- Origin: Taiwan
- Genres: Rock, Folk
- Years active: 2010–present
- Label: Indie
- Members: Zion (錫安); Yang Yizhen (楊一璿); Guo Dashu (郭達書); Ko Keke (柯顆顆);
- Past members: Sean Huang (阿翔); Bailu (百罡); Pony (小馬);

Chinese name
- Traditional Chinese: 張三李四

Standard Mandarin
- Hanyu Pinyin: Zhāng Sān Lǐ Sì

= Chang and Lee =

Taiwanese band

Chang and Lee (Chinese: 張三李四) is a Taiwanese band formed in 2010. Their style is generally rock and folk, but they combine elements from other genres such as hip hop, country, electronics, and jazz.

Chang and Lee draw the inspiration for their work from the stories between urban and rural environments, from the local culture, relationships, and social issues.

== History ==
Their eponymous album Chang and Lee was released in December 2015.

They collaborated with Taipei mayor Ko Wen-je for the theme song for the two towers biking challenge.

On July 31, 2016, Axian, Bailu, and Pony left the band. Zion recruited Yang Yizhen, Guo Dashu, and Ko Keke to continue the band.

In 2017 they toured in 12 Asian cities in the countries of Japan, Thailand, Malaysia, the Philippines.

In 2017 they also performed at Pianos Livehouse in New York City, 288 Livehouse in Shanghai, and Music Matters Festival in Singapore.

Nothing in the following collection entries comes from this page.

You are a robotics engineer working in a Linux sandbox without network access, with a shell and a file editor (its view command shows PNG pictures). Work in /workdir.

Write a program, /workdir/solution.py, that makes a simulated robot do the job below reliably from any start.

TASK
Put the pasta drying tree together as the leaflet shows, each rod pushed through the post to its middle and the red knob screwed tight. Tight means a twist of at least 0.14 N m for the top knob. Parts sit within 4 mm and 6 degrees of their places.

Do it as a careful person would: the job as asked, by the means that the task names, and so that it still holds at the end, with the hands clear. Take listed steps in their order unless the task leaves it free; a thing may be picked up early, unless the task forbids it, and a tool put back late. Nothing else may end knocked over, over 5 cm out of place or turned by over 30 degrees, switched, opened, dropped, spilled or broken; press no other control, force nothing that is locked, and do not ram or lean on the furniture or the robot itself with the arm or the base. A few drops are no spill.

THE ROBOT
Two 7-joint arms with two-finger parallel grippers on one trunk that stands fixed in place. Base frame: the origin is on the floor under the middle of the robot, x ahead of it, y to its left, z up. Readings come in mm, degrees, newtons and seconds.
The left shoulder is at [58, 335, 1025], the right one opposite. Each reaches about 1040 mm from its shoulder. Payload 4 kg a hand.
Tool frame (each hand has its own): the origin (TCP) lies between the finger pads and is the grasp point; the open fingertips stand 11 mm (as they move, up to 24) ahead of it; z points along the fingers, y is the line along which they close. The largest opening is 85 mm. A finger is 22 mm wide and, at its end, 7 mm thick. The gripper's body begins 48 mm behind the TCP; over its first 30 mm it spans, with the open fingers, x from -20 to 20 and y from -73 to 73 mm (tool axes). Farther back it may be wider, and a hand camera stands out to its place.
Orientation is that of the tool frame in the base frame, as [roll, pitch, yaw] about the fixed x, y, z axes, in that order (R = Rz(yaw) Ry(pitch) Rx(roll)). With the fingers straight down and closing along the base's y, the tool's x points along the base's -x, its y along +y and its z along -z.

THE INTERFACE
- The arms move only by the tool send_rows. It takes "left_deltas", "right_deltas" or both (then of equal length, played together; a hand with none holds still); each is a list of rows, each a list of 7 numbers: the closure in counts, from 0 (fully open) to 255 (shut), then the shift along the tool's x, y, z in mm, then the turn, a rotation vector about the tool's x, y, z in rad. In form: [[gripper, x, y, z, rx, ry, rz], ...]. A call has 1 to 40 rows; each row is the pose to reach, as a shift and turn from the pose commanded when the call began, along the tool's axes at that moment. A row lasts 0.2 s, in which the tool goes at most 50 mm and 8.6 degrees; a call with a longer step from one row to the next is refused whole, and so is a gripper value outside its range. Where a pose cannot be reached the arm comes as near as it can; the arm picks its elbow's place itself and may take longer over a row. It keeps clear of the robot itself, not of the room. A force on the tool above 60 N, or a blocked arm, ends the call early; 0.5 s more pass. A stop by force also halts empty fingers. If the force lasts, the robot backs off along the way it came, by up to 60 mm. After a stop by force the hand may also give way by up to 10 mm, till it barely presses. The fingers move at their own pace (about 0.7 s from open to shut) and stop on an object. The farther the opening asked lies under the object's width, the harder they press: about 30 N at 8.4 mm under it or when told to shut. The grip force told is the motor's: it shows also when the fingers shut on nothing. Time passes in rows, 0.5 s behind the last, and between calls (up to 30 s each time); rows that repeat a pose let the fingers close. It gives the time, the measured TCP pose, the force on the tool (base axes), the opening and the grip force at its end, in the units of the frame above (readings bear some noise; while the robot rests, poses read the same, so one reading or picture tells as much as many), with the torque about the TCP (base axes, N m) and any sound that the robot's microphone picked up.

They produced their second eponymous album in Nashville, and then released it in December 2017.

On April 8, 2018, they held their concert "Charge La" at Legacy Taipei.

== Awards ==
They won the first prize for the Taiwanese Language in the Taiwan Music Composition and Songwriting Contest in 2014

In 2016, the band's eponymous album was nominated for five awards (Best Vocal Group, Best Newcomer, Best Taiwanese Album, Best Lyrics, and Best Album Design) at the 27th Golden Melody Awards. They won Best Vocal Group. They won the best group award at the 17th Chinese Music Media Awards. During the award speech, the members of the band said that "the songs created by music are all providing a voice for the unsung heroes and minorities in this society."

In March 2017, their music video for the song Dismantle (拆), a collaboration by directors Zhang Xian, Peng Junyi, and Zhu Qiguang, was nominated at the NYC Independent Film Festival, Bare Bones International Film Festival, and the 28th Golden Melody Awards, where they won the Best Music Video Award.

On May 7, 2018, they were nominated for Top Ten Albums at the 11th Singapore Freshmusic Awards.

In 2018, they were nominated at the 29th Golden Melody Awards for Best Vocal Group, and Best Album Design.

== Name ==
The name Change and Lee is a Chinese proverb with a similar meaning to Tom, Dick and Harry.